You know those silly cliched scenes that you see in the movies and TV when two characters that are romantically linked are running towards each other in slow motion in a gorgeous field of flowers? I felt like I was driving through that... but replace the cheesey romance music with my Ipod blasting Blitzen Trapper, The Sparks and Queens Of The Stone Age.

Densely packed bursts of school-bus-yellow flowers lined the freeway for miles and miles on end. There was a sprinkling of some smaller purple flowers too, but the golden bursts was what really caught the eye.

They were so thickly packed in along the edge of the pavement itself that you couldn't see the edge at all or even the soil the bush was growing out of. Each bush was covered with literally hundreds and hundreds of tiny flowers and, in most cases, was on top of the bush next to it. Some were only a few inches tall, others couldn't be smaller than four feet, and all of them happily hugging it's neighbor to get a better view of the only thing of interest: passing motorists.

After taking this in for a bit, I started to notice something funny. I looked out further at the rest of the landscape, and there was merely an occasional dot of gold here or there. It was sparse on the school bus flowery bushes.

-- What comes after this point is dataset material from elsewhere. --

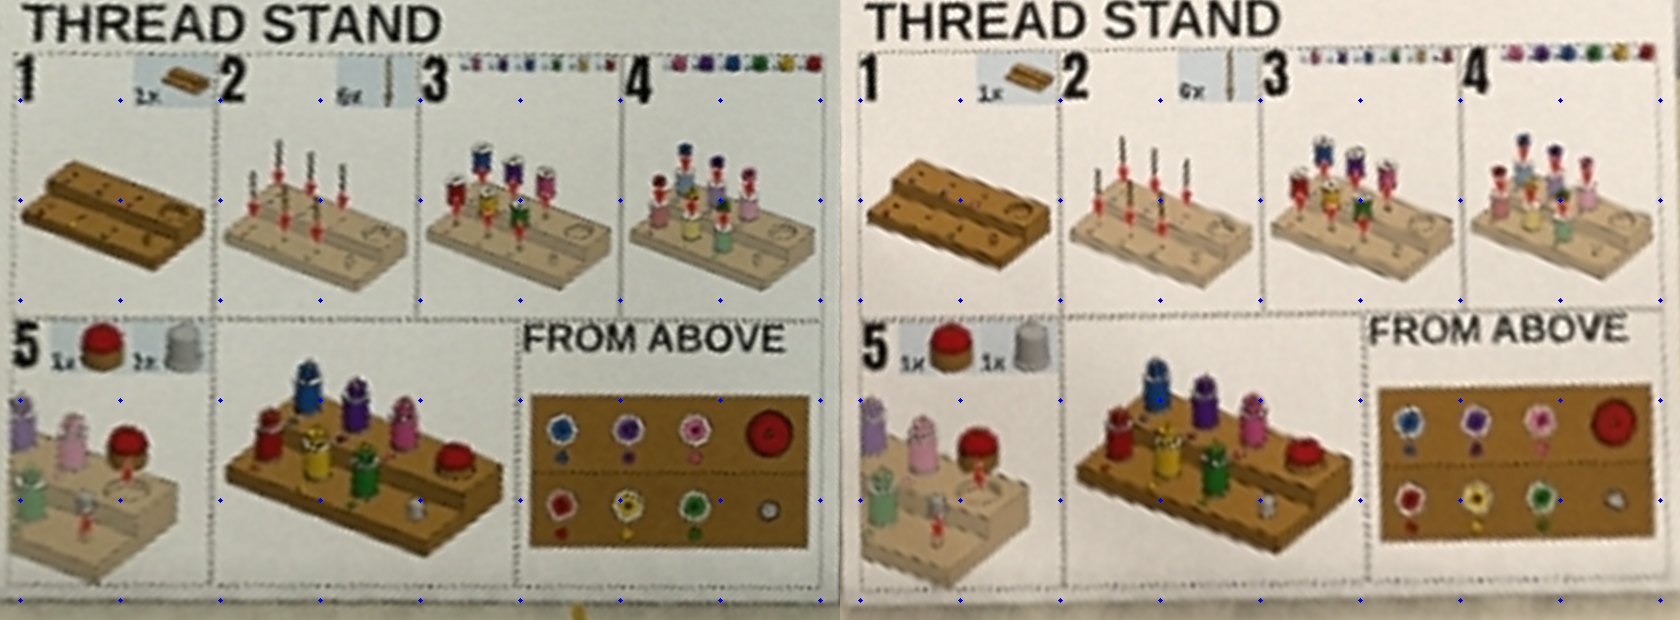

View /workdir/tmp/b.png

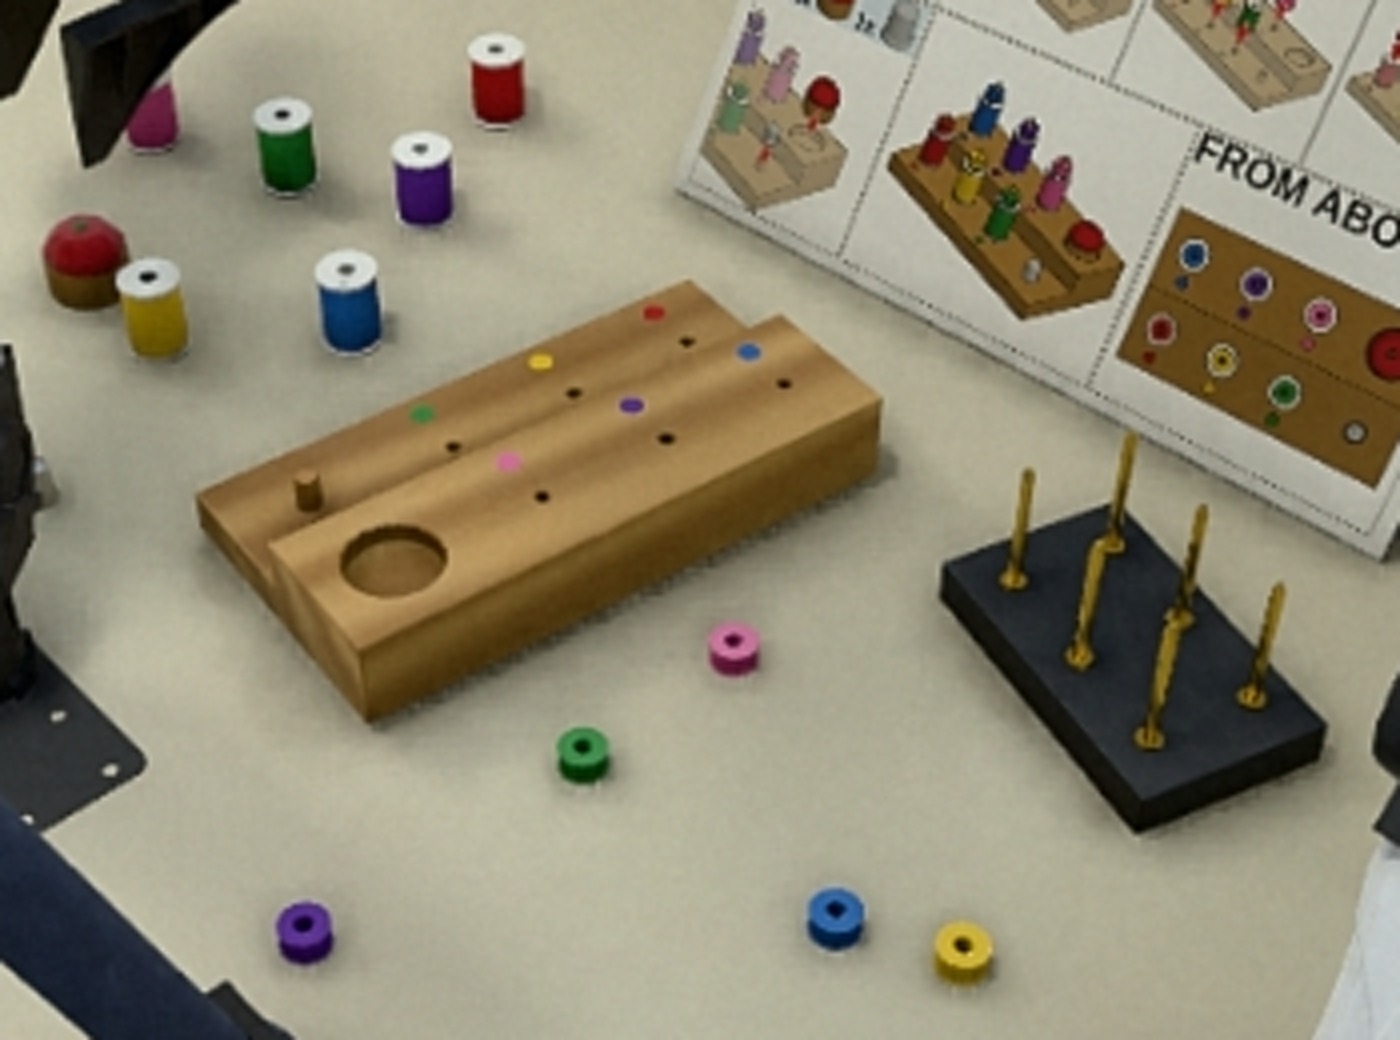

There was plenty of scraggly green brush, and stick-skinny trees, and several varieties of cactus, but very few golden flower bushes.

It was as though the majority of the flowers were precocious little four-year-olds clamoring and crowding for the attention of passing cars, blooming with all their might and shouting "Look what I can do! Look what I can do!"

1 comment:

  1. As pretty as it is, it tends to remind how much the desert looks like death the rest of the year. Makes me pine for less arid climes.